Overshadowing the program’s strong season are national talk-show hosts and politicians weighing in on one of its players. At issue is the participation of transgender women in women’s sports, which has taken on political implications — former President Donald Trump, the Republican presidential nominee, recently spoke about the issue — and is apparently why five teams have canceled their games against San Jose State.

On Thursday night, the University of Nevada, Reno, became the latest team to call off a game against the Spartans, citing not enough players. The Wolf Pack were originally scheduled to host San Jose State this weekend but Nevada players announced they wouldn’t take the court, saying they “refuse to participate in any match that advances injustice against female athletes,” without providing further details. Nevada’s athletic department said it wouldn’t back out from the match, referencing state equality laws, but also said that no players will be disciplined if they do not participate.

The game was switched to San Jose, California, “in the interest of both programs,” the teams said in a joint statement — with no further explanation — before Nevada elected to forfeit.
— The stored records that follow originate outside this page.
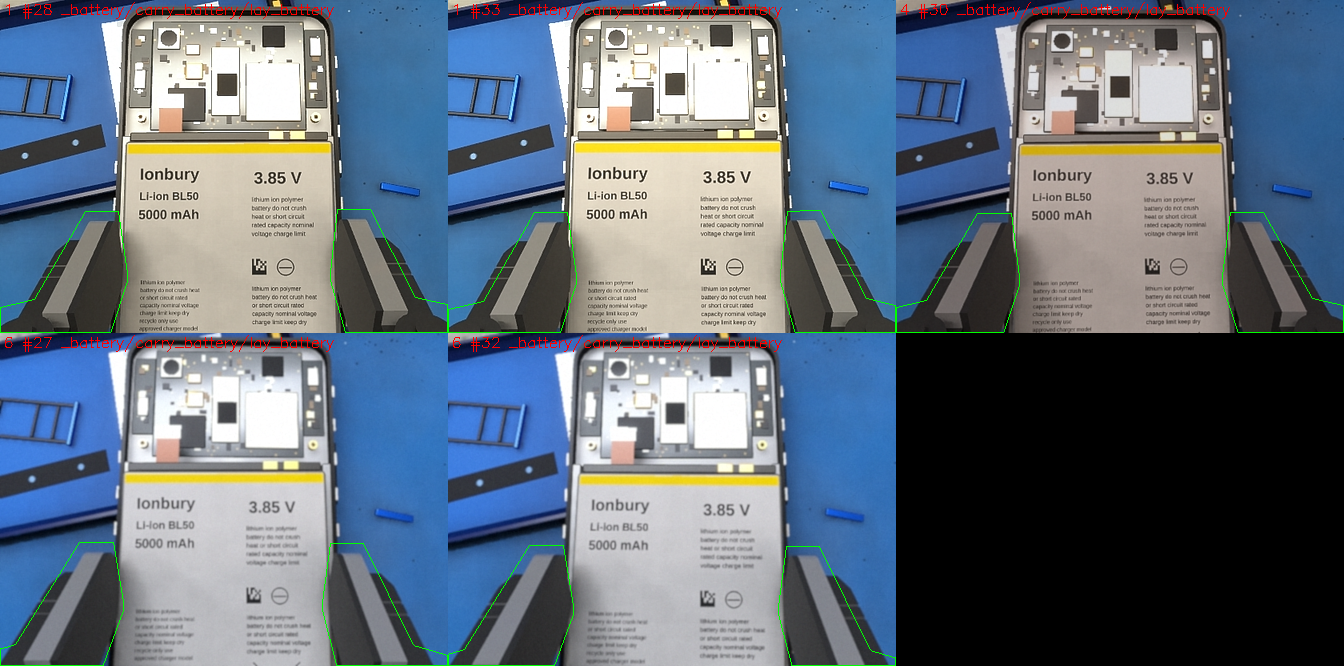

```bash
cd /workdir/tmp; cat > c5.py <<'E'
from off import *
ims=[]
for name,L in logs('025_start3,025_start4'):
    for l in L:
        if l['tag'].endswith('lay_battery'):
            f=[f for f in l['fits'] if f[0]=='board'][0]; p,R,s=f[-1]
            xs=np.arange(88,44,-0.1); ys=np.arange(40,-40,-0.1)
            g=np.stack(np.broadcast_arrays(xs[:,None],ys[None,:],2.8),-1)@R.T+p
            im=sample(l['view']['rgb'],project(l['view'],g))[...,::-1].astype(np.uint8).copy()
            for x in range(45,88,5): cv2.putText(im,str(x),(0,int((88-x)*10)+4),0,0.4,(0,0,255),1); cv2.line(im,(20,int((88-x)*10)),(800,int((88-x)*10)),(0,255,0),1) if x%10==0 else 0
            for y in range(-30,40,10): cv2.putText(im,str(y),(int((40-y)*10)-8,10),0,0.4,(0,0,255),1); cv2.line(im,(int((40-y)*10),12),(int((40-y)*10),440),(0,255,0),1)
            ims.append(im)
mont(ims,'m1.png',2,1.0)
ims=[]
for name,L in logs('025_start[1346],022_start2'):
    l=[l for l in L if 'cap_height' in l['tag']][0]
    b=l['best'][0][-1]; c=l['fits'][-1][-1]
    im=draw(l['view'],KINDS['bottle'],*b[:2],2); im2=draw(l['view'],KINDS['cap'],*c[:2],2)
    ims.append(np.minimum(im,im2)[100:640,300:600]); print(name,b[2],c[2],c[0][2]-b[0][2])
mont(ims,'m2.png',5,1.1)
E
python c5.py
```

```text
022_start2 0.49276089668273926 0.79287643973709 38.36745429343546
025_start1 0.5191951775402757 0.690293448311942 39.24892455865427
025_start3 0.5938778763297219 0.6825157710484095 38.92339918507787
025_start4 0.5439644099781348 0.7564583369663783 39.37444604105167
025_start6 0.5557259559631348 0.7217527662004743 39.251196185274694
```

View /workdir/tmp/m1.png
So far this season, Southern Utah, Boise State, Wyoming, Utah State and now Nevada have canceled games. Given that Boise State, Wyoming, Utah State and Nevada are members of the Mountain West conference, those contests are considered forfeits and count as valuable wins in the league standings for San Jose State.

In a lawsuit filed against the NCAA, plaintiffs cited unspecified reports asserting there was a transgender player on the San Jose State volleyball team, even naming her. While some media have reported those and other details, neither San Jose State nor the forfeiting teams have confirmed the school has a trans women’s volleyball player. The Associated Press is withholding the player’s name because she has not publicly commented on her gender identity and through school officials has declined an interview request.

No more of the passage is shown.